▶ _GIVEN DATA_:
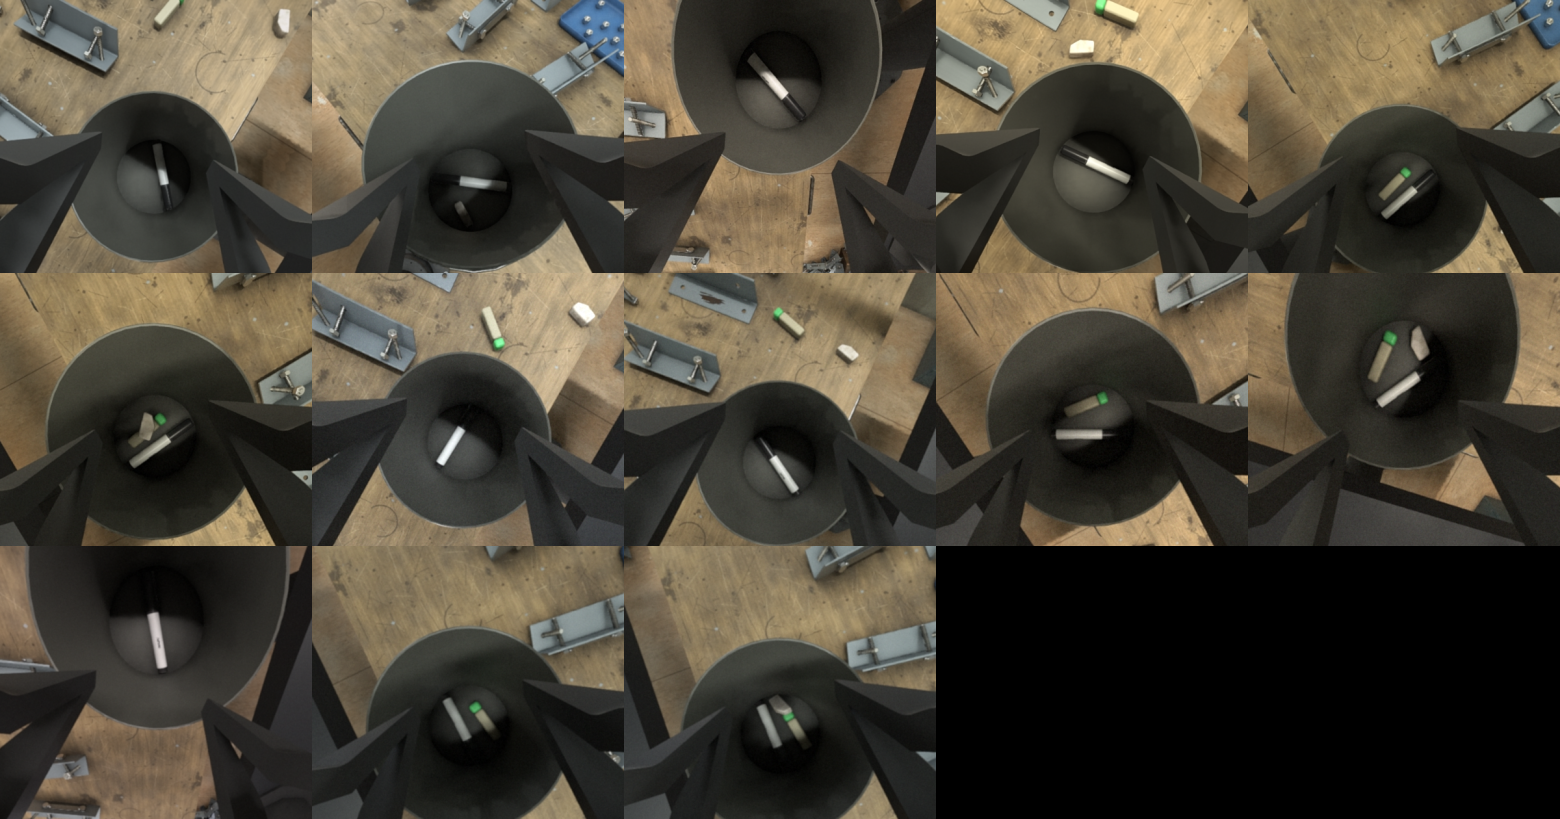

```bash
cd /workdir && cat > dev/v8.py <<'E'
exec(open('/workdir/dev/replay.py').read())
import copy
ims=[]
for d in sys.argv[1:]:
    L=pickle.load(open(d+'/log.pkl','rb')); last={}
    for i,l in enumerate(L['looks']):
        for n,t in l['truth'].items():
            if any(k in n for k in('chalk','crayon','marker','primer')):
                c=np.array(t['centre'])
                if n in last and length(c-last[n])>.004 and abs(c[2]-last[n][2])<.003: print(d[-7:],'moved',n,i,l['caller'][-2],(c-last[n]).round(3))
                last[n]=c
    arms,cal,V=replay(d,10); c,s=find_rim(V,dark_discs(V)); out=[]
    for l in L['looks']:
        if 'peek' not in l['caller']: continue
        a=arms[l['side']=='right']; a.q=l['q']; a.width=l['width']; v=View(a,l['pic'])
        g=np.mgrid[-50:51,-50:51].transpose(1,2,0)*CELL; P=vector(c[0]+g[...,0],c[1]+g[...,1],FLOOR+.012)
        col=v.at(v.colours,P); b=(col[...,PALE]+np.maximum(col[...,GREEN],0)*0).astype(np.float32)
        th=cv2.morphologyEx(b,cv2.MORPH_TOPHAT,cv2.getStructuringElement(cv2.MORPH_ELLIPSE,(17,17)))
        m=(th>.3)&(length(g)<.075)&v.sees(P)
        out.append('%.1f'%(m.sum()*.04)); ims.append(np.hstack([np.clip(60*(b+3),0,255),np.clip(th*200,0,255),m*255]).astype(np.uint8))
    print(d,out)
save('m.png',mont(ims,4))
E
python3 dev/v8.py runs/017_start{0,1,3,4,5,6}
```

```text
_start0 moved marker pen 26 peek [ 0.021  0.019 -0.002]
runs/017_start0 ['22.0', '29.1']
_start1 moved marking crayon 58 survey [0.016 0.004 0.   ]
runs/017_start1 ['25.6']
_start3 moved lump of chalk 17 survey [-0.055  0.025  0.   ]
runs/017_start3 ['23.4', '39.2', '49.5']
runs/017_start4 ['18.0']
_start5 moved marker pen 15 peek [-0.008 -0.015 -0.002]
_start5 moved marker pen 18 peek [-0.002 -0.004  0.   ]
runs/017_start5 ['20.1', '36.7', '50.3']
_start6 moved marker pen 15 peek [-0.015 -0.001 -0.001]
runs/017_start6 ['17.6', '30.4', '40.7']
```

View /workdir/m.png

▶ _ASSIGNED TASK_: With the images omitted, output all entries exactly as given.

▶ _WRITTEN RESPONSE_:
```bash
cd /workdir && cat > dev/v8.py <<'E'
exec(open('/workdir/dev/replay.py').read())
import copy
ims=[]
for d in sys.argv[1:]:
    L=pickle.load(open(d+'/log.pkl','rb')); last={}
    for i,l in enumerate(L['looks']):
        for n,t in l['truth'].items():
            if any(k in n for k in('chalk','crayon','marker','primer')):
                c=np.array(t['centre'])
                if n in last and length(c-last[n])>.004 and abs(c[2]-last[n][2])<.003: print(d[-7:],'moved',n,i,l['caller'][-2],(c-last[n]).round(3))
                last[n]=c
    arms,cal,V=replay(d,10); c,s=find_rim(V,dark_discs(V)); out=[]
    for l in L['looks']:
        if 'peek' not in l['caller']: continue
        a=arms[l['side']=='right']; a.q=l['q']; a.width=l['width']; v=View(a,l['pic'])
        g=np.mgrid[-50:51,-50:51].transpose(1,2,0)*CELL; P=vector(c[0]+g[...,0],c[1]+g[...,1],FLOOR+.012)
        col=v.at(v.colours,P); b=(col[...,PALE]+np.maximum(col[...,GREEN],0)*0).astype(np.float32)
        th=cv2.morphologyEx(b,cv2.MORPH_TOPHAT,cv2.getStructuringElement(cv2.MORPH_ELLIPSE,(17,17)))
        m=(th>.3)&(length(g)<.075)&v.sees(P)
        out.append('%.1f'%(m.sum()*.04)); ims.append(np.hstack([np.clip(60*(b+3),0,255),np.clip(th*200,0,255),m*255]).astype(np.uint8))
    print(d,out)
save('m.png',mont(ims,4))
E
python3 dev/v8.py runs/017_start{0,1,3,4,5,6}
```

```text
_start0 moved marker pen 26 peek [ 0.021  0.019 -0.002]
runs/017_start0 ['22.0', '29.1']
_start1 moved marking crayon 58 survey [0.016 0.004 0.   ]
runs/017_start1 ['25.6']
_start3 moved lump of chalk 17 survey [-0.055  0.025  0.   ]
runs/017_start3 ['23.4', '39.2', '49.5']
runs/017_start4 ['18.0']
_start5 moved marker pen 15 peek [-0.008 -0.015 -0.002]
_start5 moved marker pen 18 peek [-0.002 -0.004  0.   ]
runs/017_start5 ['20.1', '36.7', '50.3']
_start6 moved marker pen 15 peek [-0.015 -0.001 -0.001]
runs/017_start6 ['17.6', '30.4', '40.7']
```

View /workdir/m.png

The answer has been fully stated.